The Internal Revenue Service and its Security Summit partners continue warning vulnerable taxpayers and tax professionals about a new IRS impersonation scam campaign spreading nationally via email.
Remember: the Internal Revenue Service does not send unsolicited emails and never emails taxpayers about the status of refunds.
The IRS reports it recently detected this new scam as taxpayers began notifying email@example.com about unsolicited emails from IRS imposters. The email subject line may vary, but recent examples use the phrase “Automatic Income Tax Reminder” or “Electronic Tax Return Reminder,” the IRS warned in a news release.
The emails have links depicting an IRS.gov-like website with details pretending to be about the taxpayer’s refund, electronic return or tax account. The emails contain a “temporary password” or “one-time password” to “access” the files to submit the refund. However, when taxpayers try to access these, it turns out to be a malicious file.
“The IRS does not send emails about your tax refund or sensitive financial information,” said IRS Commissioner Chuck Rettig in the news release. “This latest scheme is yet another reminder that tax scams are a year-round business for thieves. We urge you to be on-guard at all times.”
Websites, Addresses Compromised
This new faux scam uses dozens of compromised websites and web addresses pretending to be IRS.gov, making it a challenge to shut down. By infecting computers with malware, these imposters may gain control of the taxpayer’s computer or secretly download software that tracks every keystroke, eventually giving them passwords to sensitive accounts, such as financial accounts.
Work in Progress
The IRS, state tax agencies and the tax industry, which work together in the Security Summit effort, have made progress in their efforts to fight stolen identity refund fraud.

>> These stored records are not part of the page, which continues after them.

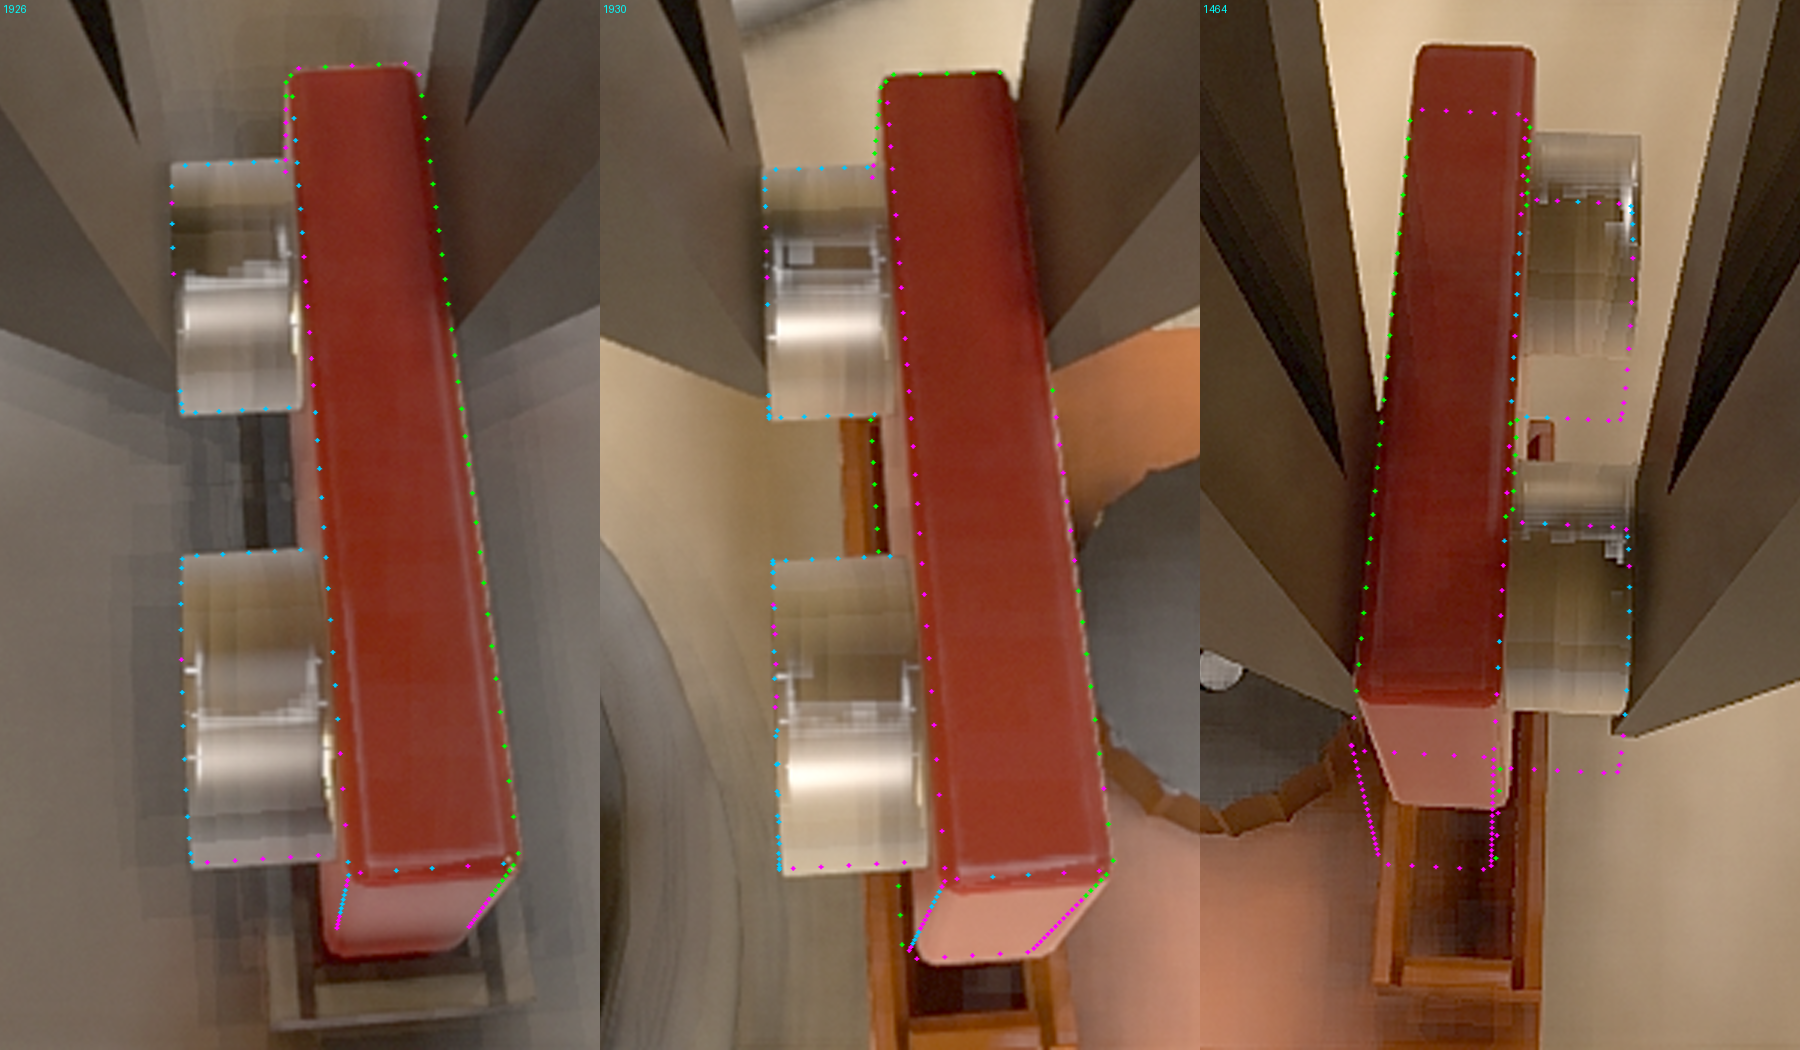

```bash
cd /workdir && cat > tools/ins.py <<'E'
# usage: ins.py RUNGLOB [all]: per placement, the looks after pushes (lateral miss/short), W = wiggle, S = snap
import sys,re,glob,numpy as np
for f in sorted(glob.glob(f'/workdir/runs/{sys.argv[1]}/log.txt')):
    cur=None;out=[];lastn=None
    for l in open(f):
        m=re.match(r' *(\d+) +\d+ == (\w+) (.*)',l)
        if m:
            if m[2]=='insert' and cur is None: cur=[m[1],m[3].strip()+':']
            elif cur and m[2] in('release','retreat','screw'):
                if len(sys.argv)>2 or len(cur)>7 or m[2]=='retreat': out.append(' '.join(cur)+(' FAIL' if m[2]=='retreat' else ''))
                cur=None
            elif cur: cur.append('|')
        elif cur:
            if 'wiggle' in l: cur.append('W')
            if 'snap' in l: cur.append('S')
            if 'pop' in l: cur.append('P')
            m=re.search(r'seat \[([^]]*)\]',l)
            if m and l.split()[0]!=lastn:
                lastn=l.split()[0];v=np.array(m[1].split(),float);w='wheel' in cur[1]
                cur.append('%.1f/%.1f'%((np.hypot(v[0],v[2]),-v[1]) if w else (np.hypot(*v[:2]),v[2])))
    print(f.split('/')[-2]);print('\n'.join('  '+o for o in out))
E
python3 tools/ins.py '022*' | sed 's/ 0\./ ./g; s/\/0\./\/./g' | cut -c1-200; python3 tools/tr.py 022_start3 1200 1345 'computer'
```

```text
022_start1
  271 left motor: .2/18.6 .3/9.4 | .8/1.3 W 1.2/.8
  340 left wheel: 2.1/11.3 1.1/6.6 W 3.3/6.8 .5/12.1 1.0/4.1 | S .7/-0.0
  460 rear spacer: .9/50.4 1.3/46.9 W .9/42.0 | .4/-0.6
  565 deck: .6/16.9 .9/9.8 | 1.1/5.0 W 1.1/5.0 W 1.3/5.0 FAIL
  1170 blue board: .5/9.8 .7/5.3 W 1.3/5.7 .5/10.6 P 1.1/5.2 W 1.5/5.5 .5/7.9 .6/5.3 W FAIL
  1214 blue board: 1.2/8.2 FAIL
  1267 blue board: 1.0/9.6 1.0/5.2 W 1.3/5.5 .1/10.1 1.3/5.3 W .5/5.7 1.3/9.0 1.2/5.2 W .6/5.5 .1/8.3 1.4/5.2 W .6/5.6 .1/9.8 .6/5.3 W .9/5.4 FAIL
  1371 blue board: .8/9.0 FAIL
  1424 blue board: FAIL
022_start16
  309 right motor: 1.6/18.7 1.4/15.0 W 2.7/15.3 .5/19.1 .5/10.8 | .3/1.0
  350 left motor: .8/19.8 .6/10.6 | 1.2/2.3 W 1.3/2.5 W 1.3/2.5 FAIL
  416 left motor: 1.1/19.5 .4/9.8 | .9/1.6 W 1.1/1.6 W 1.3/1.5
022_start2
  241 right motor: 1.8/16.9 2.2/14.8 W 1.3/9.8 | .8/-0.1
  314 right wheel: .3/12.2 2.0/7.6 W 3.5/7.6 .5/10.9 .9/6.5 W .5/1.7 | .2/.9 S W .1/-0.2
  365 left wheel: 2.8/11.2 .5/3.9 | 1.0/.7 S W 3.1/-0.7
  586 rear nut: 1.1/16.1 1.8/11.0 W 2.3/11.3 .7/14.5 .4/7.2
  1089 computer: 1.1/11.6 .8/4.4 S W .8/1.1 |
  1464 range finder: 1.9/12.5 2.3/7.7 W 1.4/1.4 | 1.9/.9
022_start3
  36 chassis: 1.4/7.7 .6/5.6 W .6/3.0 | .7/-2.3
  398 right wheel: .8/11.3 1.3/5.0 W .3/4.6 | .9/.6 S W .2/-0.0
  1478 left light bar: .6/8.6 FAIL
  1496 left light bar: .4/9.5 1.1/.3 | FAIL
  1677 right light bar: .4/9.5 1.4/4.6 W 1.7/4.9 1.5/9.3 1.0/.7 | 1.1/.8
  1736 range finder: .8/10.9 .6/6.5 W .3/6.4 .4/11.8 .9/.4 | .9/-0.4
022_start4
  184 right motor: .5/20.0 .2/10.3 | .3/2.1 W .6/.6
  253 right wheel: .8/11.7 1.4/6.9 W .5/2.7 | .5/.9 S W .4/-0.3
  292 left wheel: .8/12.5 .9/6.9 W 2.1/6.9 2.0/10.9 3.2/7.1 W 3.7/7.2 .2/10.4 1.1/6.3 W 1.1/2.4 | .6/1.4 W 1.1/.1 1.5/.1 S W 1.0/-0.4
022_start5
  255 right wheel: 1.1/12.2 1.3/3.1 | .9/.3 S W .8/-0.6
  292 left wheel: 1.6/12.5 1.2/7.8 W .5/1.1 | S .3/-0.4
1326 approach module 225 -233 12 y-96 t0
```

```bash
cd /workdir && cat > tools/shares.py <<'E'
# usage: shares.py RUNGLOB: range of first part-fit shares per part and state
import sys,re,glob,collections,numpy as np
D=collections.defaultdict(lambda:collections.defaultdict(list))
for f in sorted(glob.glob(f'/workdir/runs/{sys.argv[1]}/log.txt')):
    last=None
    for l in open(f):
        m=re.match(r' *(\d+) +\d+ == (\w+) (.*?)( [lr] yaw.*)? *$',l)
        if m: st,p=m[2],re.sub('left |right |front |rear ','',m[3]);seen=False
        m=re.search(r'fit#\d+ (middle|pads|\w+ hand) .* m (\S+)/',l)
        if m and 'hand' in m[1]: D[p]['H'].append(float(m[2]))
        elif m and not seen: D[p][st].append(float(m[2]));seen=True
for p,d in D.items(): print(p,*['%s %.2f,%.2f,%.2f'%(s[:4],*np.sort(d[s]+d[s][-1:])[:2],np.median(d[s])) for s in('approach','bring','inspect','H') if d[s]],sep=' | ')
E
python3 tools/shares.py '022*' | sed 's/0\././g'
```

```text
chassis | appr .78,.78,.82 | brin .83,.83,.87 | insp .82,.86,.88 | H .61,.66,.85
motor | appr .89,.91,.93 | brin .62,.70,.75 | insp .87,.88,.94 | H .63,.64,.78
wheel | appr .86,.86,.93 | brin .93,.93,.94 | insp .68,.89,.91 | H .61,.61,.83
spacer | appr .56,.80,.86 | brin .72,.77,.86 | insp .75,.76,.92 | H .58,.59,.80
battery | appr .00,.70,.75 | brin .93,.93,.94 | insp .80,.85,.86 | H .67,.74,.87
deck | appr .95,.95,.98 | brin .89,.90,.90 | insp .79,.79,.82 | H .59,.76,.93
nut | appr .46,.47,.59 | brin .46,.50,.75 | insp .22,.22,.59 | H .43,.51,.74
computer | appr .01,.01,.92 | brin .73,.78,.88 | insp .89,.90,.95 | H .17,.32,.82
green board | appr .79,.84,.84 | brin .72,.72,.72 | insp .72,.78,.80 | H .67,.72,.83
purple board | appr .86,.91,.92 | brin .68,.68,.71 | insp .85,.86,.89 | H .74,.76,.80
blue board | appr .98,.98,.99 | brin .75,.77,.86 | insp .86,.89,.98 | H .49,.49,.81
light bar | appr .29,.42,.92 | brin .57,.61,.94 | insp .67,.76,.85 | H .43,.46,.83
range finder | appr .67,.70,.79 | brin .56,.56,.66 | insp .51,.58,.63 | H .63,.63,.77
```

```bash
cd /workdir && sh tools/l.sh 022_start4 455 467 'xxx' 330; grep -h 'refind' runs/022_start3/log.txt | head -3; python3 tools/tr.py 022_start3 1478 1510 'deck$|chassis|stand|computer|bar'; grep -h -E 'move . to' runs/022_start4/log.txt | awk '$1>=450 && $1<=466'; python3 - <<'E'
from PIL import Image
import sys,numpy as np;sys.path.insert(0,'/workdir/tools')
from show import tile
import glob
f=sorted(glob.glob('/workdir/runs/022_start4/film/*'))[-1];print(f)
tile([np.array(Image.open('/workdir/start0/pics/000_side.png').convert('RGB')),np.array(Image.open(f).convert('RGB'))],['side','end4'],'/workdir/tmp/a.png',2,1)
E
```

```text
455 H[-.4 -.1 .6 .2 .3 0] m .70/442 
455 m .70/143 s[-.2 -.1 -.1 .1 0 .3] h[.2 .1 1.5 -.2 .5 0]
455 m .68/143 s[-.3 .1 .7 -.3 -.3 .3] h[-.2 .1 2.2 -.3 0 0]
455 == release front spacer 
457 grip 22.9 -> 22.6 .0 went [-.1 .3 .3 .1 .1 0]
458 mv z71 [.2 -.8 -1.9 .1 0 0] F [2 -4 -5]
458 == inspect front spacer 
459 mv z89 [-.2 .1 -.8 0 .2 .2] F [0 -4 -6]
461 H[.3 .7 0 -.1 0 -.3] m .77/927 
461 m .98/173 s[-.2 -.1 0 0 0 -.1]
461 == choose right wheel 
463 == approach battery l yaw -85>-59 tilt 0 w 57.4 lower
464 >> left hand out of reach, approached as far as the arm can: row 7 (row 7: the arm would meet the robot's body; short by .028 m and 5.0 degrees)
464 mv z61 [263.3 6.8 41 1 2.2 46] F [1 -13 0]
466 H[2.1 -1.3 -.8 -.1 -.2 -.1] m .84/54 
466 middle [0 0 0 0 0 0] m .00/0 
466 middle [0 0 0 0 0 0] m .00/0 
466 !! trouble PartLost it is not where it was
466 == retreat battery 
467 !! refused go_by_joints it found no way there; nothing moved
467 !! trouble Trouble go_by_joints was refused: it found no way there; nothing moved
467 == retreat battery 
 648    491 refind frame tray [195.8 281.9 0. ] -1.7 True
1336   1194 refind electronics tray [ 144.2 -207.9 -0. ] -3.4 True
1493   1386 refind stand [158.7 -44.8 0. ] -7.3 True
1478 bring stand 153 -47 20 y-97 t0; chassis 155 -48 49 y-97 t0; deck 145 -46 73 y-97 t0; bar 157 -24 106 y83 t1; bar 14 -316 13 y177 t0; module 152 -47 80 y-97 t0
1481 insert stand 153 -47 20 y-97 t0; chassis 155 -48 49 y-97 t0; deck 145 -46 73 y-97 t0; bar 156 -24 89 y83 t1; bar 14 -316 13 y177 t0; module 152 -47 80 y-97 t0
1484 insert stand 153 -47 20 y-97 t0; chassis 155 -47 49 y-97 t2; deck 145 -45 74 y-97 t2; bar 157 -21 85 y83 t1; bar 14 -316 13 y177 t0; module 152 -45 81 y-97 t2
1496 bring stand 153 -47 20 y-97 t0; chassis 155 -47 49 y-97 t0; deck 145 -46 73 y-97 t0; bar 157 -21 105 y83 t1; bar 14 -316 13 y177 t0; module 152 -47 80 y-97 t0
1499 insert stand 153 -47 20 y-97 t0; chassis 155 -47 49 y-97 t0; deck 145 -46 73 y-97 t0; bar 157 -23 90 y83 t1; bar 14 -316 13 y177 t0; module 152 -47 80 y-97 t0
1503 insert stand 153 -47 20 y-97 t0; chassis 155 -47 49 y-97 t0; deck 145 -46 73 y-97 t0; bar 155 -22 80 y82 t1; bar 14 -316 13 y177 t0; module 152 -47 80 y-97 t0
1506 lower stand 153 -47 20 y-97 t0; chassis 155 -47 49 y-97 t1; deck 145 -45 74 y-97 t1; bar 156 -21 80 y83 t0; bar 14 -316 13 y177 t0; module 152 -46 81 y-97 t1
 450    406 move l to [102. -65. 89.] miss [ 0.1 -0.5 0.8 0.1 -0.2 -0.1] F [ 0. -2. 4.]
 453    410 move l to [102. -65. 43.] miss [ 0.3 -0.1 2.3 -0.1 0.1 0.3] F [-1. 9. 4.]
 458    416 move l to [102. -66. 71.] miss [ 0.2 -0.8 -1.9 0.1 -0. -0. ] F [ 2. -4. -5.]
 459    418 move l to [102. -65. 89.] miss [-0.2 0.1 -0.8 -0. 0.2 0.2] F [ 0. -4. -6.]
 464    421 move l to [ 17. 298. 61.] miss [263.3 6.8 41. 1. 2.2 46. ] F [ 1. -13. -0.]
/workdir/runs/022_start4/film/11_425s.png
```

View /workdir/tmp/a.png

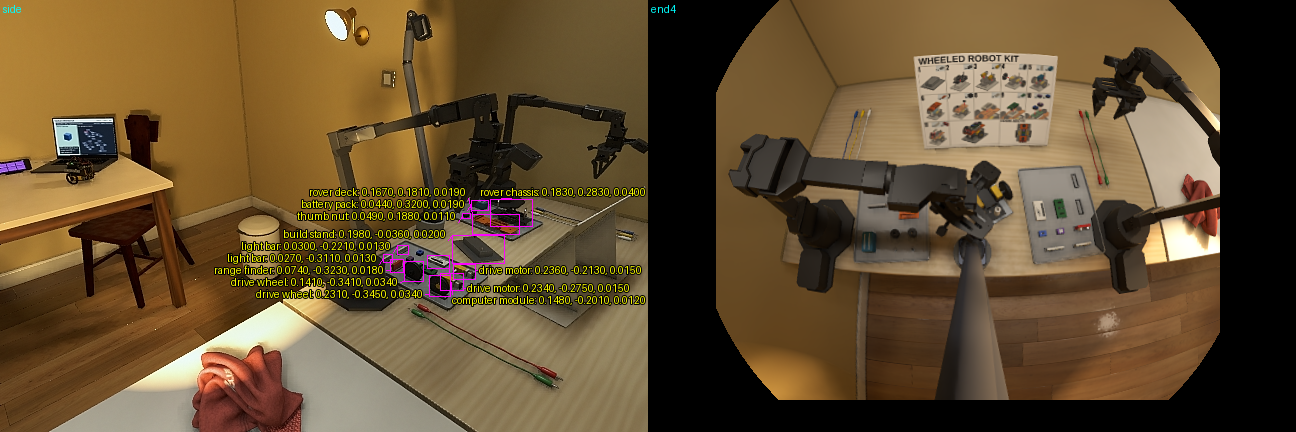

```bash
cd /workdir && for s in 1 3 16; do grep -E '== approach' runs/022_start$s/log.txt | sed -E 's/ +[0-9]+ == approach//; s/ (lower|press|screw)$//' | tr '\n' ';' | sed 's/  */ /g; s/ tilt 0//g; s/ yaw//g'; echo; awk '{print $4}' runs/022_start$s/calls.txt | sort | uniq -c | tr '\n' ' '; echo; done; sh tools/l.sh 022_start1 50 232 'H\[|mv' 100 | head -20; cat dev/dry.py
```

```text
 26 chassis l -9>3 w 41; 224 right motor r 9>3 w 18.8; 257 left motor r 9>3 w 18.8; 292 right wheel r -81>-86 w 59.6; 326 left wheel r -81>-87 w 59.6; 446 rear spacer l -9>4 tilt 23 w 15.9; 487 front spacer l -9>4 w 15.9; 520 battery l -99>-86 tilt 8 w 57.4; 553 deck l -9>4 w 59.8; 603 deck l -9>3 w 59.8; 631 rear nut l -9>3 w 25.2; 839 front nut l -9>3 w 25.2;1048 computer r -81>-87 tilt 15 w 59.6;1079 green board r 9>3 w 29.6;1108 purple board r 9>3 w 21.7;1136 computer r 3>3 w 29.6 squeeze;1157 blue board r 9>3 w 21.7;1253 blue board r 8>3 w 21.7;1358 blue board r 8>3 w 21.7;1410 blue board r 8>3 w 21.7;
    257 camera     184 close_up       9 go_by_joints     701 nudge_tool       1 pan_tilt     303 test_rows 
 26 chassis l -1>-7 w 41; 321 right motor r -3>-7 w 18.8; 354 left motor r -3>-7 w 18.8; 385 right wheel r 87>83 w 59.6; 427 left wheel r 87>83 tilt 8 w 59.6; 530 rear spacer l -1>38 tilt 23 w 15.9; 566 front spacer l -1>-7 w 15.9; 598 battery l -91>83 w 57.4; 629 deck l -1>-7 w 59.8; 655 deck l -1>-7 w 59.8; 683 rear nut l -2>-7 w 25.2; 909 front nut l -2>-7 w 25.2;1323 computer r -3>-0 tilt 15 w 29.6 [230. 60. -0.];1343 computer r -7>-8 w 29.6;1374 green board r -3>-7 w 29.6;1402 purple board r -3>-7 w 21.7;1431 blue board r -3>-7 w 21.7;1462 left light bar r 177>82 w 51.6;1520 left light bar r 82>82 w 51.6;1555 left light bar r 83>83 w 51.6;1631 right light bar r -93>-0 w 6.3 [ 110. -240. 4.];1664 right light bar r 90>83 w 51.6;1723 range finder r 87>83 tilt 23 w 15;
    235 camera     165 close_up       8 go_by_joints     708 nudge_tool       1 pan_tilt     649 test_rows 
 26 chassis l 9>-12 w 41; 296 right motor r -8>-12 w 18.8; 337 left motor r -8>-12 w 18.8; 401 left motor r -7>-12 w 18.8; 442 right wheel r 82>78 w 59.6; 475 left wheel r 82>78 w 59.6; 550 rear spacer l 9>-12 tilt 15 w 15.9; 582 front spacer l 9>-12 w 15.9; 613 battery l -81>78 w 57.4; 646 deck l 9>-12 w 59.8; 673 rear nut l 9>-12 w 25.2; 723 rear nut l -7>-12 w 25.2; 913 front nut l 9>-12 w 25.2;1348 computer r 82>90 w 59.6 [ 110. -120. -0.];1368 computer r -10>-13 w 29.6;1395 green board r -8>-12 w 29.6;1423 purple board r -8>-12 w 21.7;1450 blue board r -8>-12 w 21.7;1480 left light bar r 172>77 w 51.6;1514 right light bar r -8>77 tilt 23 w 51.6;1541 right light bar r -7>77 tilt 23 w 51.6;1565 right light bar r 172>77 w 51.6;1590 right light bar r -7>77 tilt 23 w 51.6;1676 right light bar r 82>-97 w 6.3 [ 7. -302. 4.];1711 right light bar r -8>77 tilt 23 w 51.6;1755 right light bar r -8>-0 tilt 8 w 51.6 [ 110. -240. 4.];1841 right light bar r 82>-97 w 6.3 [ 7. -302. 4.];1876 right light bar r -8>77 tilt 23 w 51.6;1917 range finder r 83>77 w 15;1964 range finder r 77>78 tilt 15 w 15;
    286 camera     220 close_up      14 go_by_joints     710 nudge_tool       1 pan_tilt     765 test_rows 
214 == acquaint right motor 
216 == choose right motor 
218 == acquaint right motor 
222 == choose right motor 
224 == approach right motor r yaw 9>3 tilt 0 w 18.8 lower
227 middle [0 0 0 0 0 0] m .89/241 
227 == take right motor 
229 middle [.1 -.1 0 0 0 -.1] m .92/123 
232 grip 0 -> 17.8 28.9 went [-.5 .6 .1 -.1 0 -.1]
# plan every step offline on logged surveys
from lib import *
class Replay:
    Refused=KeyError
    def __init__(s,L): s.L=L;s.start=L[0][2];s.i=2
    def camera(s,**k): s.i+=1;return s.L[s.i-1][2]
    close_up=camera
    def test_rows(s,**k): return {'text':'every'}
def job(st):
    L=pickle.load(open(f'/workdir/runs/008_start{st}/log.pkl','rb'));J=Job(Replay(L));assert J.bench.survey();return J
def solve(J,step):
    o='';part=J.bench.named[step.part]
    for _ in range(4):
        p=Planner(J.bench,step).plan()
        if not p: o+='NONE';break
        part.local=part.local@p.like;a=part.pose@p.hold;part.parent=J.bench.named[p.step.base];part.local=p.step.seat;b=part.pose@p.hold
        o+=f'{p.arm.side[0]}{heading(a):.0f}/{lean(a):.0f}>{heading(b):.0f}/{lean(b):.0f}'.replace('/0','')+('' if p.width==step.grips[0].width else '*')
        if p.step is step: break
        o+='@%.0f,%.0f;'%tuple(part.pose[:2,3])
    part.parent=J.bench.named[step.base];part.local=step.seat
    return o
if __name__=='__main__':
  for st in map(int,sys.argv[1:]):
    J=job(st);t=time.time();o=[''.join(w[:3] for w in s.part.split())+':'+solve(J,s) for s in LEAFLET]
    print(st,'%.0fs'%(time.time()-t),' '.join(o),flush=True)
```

But people remain vulnerable to scams by IRS imposters sending fake emails or harrassing phone calls, the news release stressed.
The IRS doesn’t initiate contact with taxpayers by email, text messages or social media channels to request personal or financial information. This includes requests for PIN numbers, passwords or similar access information for credit cards, banks or other financial accounts.
No Calling, No Demands
Again, the IRS also doesn’t call to demand immediate payment using a specific payment method such as a prepaid debit card, gift card or wire transfer. Generally, the IRS will first mail a bill to any taxpayer who owes taxes. See Report Phishing and Online Scams for more details.